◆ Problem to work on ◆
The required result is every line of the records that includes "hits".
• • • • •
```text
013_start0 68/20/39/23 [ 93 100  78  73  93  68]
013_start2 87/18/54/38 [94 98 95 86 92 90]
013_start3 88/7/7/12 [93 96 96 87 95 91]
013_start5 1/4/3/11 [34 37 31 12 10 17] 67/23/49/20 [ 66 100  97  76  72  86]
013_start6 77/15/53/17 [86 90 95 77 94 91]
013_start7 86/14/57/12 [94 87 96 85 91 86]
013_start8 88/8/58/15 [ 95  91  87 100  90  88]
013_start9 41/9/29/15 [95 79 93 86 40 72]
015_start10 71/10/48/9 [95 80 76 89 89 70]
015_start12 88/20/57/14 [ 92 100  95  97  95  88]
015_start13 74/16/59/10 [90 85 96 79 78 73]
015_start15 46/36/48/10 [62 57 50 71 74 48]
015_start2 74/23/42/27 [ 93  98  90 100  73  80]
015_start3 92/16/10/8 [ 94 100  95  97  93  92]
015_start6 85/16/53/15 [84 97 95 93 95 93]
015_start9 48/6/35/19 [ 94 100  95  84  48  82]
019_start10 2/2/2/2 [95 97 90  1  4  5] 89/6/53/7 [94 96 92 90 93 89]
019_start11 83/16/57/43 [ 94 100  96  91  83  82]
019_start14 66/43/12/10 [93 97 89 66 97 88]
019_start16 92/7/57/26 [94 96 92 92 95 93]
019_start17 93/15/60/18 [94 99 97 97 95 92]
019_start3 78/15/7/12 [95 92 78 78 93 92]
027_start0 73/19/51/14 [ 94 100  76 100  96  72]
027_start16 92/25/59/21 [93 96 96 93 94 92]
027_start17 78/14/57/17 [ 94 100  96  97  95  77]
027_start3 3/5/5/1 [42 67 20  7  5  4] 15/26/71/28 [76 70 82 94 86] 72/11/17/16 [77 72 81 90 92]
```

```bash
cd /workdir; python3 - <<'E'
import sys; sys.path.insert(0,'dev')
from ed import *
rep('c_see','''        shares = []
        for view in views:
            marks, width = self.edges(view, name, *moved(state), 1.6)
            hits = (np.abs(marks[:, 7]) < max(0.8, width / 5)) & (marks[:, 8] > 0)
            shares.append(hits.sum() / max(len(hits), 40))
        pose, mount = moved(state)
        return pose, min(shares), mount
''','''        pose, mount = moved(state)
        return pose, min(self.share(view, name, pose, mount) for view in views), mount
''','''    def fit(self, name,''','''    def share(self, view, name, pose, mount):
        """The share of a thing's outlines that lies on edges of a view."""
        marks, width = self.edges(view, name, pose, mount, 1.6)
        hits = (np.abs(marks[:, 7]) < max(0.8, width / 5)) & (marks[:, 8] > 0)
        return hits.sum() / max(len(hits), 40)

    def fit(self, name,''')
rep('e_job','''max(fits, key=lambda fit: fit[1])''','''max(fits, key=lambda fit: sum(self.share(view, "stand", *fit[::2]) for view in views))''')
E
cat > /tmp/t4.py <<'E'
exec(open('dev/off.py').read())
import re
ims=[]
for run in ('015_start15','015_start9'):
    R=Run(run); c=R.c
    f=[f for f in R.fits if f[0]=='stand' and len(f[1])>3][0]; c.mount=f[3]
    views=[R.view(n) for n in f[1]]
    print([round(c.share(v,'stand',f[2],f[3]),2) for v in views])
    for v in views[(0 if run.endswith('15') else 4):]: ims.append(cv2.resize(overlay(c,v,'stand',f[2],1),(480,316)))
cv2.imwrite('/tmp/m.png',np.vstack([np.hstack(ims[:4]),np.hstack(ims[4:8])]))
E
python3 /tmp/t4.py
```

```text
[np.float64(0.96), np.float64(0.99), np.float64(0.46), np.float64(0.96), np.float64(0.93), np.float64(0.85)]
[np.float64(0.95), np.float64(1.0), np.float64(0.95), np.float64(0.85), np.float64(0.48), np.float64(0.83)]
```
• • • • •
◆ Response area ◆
            hits = (np.abs(marks[:, 7]) < max(0.8, width / 5)) & (marks[:, 8] > 0)
            shares.append(hits.sum() / max(len(hits), 40))
        hits = (np.abs(marks[:, 7]) < max(0.8, width / 5)) & (marks[:, 8] > 0)
        return hits.sum() / max(len(hits), 40)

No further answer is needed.